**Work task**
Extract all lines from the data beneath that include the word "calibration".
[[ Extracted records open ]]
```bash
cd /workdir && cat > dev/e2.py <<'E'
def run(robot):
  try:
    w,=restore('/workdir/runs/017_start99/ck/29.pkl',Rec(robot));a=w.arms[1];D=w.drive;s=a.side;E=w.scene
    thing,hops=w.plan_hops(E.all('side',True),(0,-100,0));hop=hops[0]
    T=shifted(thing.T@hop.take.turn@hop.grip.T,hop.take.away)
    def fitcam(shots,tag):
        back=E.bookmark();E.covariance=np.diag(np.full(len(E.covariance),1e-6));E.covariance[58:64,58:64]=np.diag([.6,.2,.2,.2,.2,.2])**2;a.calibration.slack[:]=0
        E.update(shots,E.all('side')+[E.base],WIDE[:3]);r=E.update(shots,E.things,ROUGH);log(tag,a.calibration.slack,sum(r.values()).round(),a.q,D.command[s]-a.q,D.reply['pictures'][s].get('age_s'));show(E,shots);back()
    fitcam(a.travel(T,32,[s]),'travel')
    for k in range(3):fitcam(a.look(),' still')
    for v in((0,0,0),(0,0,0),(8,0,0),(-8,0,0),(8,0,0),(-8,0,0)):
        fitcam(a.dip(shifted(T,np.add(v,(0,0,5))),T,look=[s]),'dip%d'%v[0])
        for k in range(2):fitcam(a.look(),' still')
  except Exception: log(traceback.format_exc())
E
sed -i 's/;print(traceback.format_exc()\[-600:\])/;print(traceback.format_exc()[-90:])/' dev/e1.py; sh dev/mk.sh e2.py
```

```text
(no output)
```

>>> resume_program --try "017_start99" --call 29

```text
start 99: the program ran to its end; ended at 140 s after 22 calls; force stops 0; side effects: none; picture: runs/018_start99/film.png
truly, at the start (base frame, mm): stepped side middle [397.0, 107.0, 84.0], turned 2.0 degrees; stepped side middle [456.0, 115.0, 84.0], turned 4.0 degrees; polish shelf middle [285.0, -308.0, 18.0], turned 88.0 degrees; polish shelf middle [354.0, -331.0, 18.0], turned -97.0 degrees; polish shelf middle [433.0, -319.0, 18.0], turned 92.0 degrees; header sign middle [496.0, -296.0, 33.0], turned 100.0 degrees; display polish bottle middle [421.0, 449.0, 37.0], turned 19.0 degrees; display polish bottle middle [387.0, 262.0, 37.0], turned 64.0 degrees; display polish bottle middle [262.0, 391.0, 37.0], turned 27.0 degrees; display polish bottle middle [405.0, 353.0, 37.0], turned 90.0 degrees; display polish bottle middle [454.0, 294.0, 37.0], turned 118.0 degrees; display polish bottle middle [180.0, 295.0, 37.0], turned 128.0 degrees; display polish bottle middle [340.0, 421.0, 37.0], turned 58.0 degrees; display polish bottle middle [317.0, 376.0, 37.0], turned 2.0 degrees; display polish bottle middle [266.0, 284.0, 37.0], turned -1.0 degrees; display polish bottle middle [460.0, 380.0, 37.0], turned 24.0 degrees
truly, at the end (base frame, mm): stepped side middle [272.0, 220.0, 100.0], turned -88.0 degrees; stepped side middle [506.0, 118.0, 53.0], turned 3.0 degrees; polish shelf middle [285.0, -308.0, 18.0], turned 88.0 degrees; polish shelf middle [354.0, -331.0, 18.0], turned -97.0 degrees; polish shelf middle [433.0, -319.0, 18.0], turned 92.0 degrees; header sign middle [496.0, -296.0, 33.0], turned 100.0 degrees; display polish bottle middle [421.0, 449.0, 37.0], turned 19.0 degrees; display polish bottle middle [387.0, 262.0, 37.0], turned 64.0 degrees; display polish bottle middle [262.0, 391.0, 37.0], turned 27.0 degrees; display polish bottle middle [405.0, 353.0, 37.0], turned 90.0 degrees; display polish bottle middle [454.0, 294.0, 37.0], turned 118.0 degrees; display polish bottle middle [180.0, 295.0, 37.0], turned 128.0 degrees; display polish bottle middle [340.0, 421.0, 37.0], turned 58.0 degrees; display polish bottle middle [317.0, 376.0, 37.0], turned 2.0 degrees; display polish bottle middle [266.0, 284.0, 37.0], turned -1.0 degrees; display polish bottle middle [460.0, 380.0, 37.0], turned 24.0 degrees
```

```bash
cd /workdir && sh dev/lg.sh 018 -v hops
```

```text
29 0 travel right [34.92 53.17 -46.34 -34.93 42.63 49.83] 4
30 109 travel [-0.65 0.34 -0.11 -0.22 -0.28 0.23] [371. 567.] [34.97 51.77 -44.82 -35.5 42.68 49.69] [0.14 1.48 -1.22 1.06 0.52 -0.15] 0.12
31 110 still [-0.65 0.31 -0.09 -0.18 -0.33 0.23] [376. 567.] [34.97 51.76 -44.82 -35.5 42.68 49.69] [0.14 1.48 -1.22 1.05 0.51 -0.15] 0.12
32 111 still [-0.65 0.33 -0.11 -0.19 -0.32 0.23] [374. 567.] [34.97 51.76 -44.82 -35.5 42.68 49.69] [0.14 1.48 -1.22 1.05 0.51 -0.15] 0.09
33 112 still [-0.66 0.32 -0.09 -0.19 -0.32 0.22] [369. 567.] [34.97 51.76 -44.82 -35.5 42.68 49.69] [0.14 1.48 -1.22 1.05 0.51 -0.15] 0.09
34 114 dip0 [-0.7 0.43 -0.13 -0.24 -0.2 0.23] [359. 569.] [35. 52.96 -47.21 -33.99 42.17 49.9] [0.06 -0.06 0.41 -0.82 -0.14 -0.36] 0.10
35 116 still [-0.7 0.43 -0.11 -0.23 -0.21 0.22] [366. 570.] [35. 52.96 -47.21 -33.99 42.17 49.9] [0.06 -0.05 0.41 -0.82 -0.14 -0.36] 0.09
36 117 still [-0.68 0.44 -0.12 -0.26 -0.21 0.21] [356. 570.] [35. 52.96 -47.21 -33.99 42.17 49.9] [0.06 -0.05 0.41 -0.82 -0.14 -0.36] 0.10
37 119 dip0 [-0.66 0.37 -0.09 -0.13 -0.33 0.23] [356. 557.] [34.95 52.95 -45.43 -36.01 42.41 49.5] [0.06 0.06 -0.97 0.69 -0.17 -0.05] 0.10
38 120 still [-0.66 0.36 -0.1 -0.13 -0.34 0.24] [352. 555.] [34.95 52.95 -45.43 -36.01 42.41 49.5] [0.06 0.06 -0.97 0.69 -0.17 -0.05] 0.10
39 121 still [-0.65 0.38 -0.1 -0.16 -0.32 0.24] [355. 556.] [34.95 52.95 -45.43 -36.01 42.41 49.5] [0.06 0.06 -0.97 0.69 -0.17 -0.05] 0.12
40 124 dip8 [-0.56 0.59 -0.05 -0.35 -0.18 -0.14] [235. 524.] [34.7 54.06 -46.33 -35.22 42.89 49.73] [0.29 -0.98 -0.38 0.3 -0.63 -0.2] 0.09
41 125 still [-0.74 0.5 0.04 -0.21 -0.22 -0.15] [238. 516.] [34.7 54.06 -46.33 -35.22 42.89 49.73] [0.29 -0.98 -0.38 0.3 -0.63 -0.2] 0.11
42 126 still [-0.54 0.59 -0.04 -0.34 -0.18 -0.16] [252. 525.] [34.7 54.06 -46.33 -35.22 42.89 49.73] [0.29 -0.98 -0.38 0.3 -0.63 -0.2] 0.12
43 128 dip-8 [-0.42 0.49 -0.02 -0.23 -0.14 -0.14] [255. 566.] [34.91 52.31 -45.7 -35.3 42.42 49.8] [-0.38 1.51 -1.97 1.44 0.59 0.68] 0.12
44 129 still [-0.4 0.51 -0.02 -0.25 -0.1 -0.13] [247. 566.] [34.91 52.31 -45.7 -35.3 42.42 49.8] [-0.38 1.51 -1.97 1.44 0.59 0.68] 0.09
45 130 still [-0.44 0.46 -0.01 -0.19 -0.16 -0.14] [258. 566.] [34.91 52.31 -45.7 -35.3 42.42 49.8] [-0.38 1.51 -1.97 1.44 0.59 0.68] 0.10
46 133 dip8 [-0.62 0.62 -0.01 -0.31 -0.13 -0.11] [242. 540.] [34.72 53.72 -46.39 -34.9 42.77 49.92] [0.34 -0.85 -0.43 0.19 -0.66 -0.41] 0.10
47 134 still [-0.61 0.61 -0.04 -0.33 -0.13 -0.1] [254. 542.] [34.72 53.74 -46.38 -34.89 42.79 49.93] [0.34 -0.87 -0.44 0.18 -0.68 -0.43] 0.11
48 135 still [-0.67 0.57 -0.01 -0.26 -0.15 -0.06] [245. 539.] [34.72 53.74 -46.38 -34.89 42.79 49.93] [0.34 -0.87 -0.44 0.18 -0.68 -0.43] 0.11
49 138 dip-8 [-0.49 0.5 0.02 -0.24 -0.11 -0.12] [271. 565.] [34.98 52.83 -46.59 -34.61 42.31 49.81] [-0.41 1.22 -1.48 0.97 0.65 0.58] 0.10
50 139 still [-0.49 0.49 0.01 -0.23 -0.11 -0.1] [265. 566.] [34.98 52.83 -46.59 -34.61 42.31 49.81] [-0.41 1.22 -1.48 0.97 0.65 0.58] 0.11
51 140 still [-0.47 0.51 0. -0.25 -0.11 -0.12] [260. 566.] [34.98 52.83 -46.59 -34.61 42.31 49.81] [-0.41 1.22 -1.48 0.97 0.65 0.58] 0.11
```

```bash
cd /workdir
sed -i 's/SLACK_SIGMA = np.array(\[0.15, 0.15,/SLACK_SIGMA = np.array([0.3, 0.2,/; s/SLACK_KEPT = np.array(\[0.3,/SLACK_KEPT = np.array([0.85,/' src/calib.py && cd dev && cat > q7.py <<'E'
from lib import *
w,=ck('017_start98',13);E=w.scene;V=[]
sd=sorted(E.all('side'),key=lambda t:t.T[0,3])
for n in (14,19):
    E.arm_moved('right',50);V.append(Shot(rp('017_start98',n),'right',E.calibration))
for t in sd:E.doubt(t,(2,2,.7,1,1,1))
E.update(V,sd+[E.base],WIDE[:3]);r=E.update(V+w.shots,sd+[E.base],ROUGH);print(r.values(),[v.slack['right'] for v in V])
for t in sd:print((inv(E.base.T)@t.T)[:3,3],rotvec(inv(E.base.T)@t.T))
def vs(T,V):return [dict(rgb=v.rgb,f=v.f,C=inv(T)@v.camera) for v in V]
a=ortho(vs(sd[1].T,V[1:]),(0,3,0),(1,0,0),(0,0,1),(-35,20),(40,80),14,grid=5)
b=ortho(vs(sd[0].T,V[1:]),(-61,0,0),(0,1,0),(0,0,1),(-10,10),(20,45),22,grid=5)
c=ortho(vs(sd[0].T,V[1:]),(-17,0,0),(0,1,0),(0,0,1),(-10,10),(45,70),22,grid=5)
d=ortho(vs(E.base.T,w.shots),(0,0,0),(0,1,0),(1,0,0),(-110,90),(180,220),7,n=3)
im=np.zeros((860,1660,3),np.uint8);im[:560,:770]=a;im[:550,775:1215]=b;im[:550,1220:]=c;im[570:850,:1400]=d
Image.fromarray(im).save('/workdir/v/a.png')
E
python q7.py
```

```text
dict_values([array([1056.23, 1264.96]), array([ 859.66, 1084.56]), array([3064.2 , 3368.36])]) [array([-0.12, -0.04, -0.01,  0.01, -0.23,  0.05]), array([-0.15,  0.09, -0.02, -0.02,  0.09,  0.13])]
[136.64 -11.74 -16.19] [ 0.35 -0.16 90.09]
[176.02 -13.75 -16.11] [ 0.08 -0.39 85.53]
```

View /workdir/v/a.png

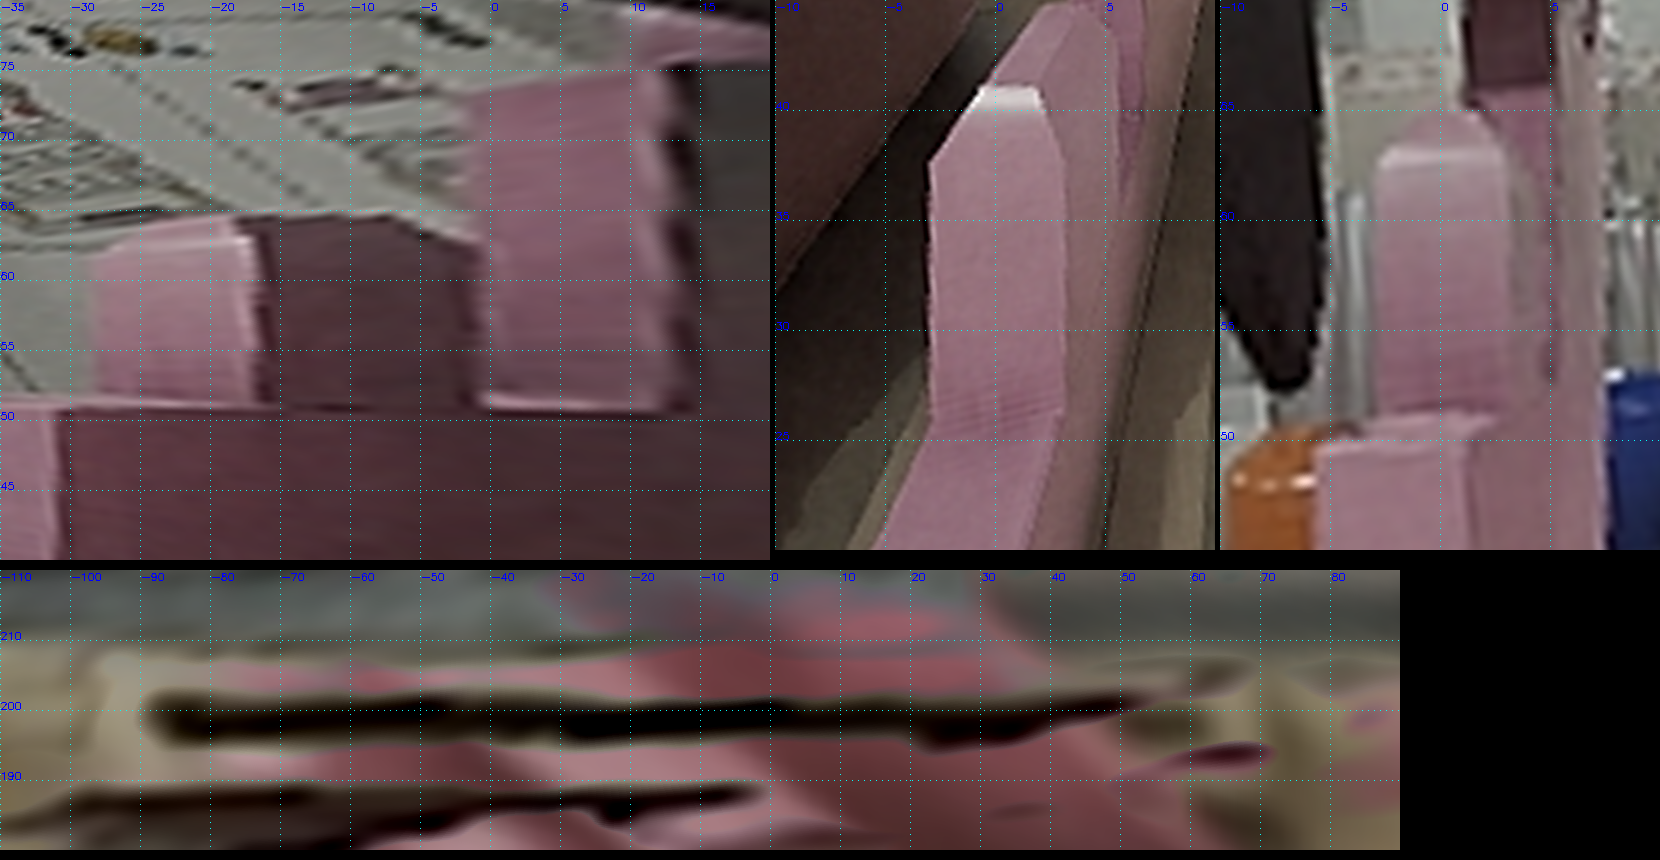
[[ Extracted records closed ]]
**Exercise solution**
        back=E.bookmark();E.covariance=np.diag(np.full(len(E.covariance),1e-6));E.covariance[58:64,58:64]=np.diag([.6,.2,.2,.2,.2,.2])**2;a.calibration.slack[:]=0
        E.update(shots,E.all('side')+[E.base],WIDE[:3]);r=E.update(shots,E.things,ROUGH);log(tag,a.calibration.slack,sum(r.values()).round(),a.q,D.command[s]-a.q,D.reply['pictures'][s].get('age_s'));show(E,shots);back()
    E.arm_moved('right',50);V.append(Shot(rp('017_start98',n),'right',E.calibration))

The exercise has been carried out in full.